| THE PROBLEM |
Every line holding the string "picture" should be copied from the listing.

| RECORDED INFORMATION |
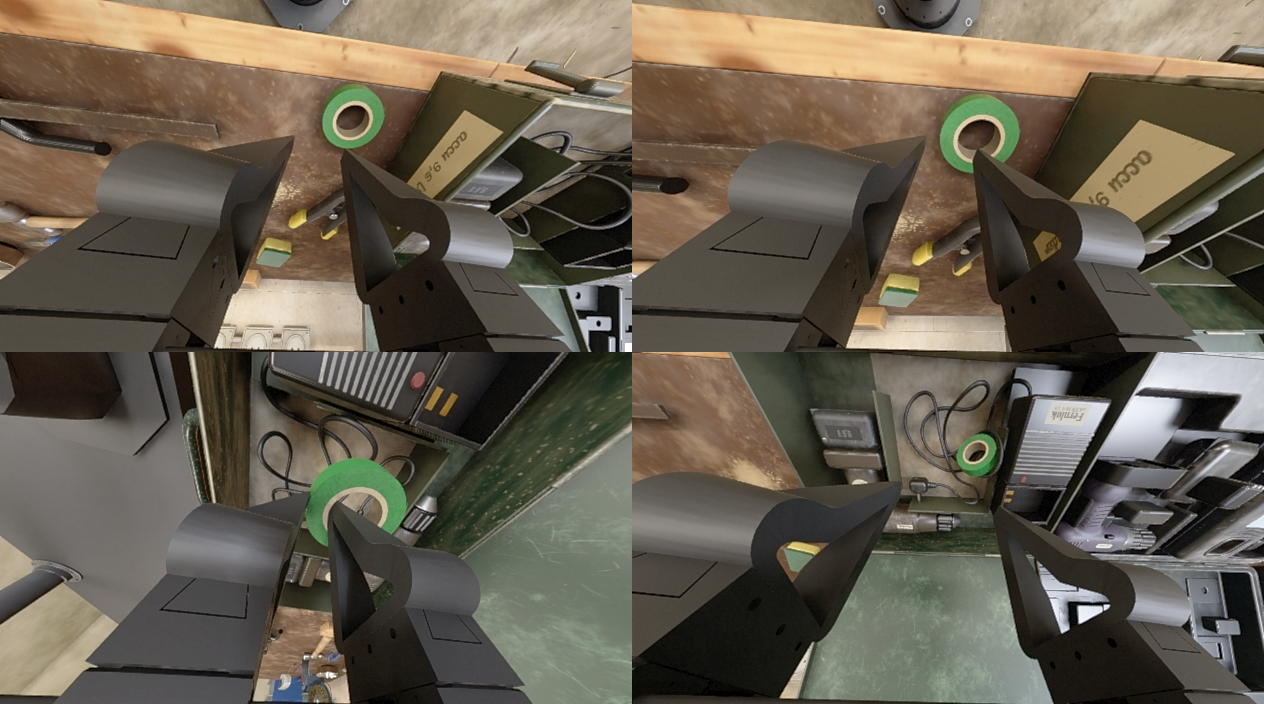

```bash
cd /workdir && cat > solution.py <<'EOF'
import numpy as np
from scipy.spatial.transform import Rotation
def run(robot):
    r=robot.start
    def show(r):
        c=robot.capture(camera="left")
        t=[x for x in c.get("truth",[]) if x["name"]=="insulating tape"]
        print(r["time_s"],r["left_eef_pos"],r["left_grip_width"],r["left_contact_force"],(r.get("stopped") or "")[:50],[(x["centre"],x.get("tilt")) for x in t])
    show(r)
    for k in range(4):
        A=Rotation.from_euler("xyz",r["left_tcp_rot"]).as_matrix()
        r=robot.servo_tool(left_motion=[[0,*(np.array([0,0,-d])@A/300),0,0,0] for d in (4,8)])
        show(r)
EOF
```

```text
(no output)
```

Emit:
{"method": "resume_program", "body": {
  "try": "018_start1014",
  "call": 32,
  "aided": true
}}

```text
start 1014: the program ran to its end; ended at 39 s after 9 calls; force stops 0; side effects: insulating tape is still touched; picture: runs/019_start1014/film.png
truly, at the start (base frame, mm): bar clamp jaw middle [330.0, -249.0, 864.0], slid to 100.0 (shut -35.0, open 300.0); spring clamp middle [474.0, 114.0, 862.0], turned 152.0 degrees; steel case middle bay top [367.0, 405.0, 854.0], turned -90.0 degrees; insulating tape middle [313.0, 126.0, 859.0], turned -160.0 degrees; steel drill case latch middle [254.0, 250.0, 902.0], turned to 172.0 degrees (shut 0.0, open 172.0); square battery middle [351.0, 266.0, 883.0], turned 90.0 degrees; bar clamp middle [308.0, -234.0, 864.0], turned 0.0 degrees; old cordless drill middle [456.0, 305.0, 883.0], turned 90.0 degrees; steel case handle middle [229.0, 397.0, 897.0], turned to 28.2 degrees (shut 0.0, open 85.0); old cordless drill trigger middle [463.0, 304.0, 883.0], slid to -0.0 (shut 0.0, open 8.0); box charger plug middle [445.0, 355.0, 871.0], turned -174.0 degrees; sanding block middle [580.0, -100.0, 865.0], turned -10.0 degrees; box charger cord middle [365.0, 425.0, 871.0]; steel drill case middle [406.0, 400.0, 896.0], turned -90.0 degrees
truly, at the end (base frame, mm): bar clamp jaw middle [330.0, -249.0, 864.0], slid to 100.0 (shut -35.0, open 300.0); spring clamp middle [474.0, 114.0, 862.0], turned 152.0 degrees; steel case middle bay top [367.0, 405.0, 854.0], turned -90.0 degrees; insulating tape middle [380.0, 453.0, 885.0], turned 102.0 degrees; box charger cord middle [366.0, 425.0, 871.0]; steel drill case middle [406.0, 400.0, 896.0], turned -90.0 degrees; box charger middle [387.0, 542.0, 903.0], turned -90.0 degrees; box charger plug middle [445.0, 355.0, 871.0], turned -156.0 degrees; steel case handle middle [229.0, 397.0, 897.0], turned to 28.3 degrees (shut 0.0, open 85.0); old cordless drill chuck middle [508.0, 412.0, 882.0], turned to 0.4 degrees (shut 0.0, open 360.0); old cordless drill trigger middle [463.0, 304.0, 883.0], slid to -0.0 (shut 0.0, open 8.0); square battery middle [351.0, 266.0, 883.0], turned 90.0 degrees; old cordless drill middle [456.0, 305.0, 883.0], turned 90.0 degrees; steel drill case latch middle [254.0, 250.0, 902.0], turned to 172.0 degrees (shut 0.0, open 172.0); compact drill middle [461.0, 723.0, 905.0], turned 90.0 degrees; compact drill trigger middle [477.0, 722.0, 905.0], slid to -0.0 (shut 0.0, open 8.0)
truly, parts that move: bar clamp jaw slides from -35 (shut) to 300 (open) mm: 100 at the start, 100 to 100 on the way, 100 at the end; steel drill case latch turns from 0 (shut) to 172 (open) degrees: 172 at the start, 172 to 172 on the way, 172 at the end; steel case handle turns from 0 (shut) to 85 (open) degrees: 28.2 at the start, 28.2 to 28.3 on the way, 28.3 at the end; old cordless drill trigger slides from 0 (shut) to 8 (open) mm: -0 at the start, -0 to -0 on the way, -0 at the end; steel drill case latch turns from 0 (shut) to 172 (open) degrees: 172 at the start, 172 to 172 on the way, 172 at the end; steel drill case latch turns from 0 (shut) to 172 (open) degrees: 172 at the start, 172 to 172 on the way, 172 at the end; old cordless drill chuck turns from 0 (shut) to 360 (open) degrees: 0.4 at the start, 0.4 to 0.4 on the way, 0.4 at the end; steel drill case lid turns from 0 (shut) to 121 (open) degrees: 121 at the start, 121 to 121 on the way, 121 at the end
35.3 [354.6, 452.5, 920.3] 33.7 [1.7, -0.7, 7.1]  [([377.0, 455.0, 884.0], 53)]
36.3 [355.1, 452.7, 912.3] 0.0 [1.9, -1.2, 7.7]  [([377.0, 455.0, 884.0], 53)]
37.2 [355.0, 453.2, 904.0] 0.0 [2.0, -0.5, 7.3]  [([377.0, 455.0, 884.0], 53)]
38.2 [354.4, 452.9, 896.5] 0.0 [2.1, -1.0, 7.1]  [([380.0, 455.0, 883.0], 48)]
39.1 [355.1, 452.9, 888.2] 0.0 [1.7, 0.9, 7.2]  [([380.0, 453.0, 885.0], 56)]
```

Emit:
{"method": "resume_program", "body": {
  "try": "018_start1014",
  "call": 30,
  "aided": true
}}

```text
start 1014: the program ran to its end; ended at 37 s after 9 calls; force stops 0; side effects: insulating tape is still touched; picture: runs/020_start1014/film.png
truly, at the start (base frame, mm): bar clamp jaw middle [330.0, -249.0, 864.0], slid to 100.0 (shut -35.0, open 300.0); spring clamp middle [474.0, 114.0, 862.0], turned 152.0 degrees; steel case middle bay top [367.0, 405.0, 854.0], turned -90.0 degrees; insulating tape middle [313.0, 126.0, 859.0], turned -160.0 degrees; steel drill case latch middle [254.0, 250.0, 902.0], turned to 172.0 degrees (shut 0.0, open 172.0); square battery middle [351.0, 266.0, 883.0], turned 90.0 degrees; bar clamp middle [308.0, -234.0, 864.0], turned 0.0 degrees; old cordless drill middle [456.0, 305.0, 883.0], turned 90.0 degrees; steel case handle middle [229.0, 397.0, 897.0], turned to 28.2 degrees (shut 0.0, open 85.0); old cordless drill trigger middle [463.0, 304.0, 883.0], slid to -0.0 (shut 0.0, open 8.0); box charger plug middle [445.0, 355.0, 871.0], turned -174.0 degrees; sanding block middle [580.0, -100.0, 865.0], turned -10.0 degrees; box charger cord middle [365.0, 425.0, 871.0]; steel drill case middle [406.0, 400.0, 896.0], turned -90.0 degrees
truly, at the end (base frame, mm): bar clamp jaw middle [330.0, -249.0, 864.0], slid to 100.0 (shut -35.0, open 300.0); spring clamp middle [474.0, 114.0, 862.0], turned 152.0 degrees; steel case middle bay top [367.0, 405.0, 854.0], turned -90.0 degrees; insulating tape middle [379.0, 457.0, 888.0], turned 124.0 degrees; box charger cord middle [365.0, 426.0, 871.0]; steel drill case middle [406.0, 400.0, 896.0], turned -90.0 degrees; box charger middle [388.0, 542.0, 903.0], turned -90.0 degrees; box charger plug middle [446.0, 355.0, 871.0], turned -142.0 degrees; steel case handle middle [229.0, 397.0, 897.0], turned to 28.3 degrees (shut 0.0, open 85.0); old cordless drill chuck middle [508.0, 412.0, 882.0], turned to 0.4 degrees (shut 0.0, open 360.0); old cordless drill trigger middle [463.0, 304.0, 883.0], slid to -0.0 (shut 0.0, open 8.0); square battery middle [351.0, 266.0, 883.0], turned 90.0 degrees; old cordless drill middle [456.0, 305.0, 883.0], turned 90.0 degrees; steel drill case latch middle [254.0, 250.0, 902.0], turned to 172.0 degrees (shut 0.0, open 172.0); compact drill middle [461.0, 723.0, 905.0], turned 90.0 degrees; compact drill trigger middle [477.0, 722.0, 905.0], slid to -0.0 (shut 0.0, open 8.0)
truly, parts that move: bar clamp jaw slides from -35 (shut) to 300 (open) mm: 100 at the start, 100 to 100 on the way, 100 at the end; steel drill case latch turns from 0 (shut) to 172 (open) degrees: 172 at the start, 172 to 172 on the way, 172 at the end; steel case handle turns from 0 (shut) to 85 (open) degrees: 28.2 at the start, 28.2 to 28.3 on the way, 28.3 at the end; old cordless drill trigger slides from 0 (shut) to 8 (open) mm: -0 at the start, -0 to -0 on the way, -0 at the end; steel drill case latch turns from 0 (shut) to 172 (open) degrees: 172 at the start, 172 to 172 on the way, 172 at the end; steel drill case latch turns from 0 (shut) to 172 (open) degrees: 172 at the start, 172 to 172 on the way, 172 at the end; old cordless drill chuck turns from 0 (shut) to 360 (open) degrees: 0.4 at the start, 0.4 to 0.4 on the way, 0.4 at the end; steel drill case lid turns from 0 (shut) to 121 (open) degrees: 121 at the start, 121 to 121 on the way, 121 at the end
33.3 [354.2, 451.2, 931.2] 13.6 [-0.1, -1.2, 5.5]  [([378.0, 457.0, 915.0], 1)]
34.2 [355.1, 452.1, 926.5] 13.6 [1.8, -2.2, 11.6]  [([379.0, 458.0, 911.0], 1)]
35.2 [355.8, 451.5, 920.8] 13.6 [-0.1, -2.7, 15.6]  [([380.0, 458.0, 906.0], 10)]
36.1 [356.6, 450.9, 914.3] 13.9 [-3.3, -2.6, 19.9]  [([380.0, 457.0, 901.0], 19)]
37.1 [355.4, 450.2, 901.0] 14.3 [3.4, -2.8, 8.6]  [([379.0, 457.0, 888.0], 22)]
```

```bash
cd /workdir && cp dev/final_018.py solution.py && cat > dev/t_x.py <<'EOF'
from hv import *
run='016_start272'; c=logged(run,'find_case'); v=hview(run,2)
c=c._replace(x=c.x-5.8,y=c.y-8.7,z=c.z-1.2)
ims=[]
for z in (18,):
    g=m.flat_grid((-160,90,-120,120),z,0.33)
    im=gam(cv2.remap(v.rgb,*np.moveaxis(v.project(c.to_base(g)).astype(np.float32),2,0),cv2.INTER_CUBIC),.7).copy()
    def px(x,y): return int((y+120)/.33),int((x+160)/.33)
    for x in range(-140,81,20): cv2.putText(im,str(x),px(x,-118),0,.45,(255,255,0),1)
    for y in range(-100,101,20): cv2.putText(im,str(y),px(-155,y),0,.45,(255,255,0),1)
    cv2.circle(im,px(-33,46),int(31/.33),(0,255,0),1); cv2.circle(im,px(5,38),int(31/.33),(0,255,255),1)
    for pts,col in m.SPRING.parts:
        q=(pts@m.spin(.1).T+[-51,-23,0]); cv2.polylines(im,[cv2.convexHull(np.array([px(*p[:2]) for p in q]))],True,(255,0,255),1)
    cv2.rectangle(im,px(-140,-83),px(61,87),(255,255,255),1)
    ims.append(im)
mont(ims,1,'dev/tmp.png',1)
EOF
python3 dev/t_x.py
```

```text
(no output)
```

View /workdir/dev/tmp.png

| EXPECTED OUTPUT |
start 1014: the program ran to its end; ended at 39 s after 9 calls; force stops 0; side effects: insulating tape is still touched; picture: runs/019_start1014/film.png
start 1014: the program ran to its end; ended at 37 s after 9 calls; force stops 0; side effects: insulating tape is still touched; picture: runs/020_start1014/film.png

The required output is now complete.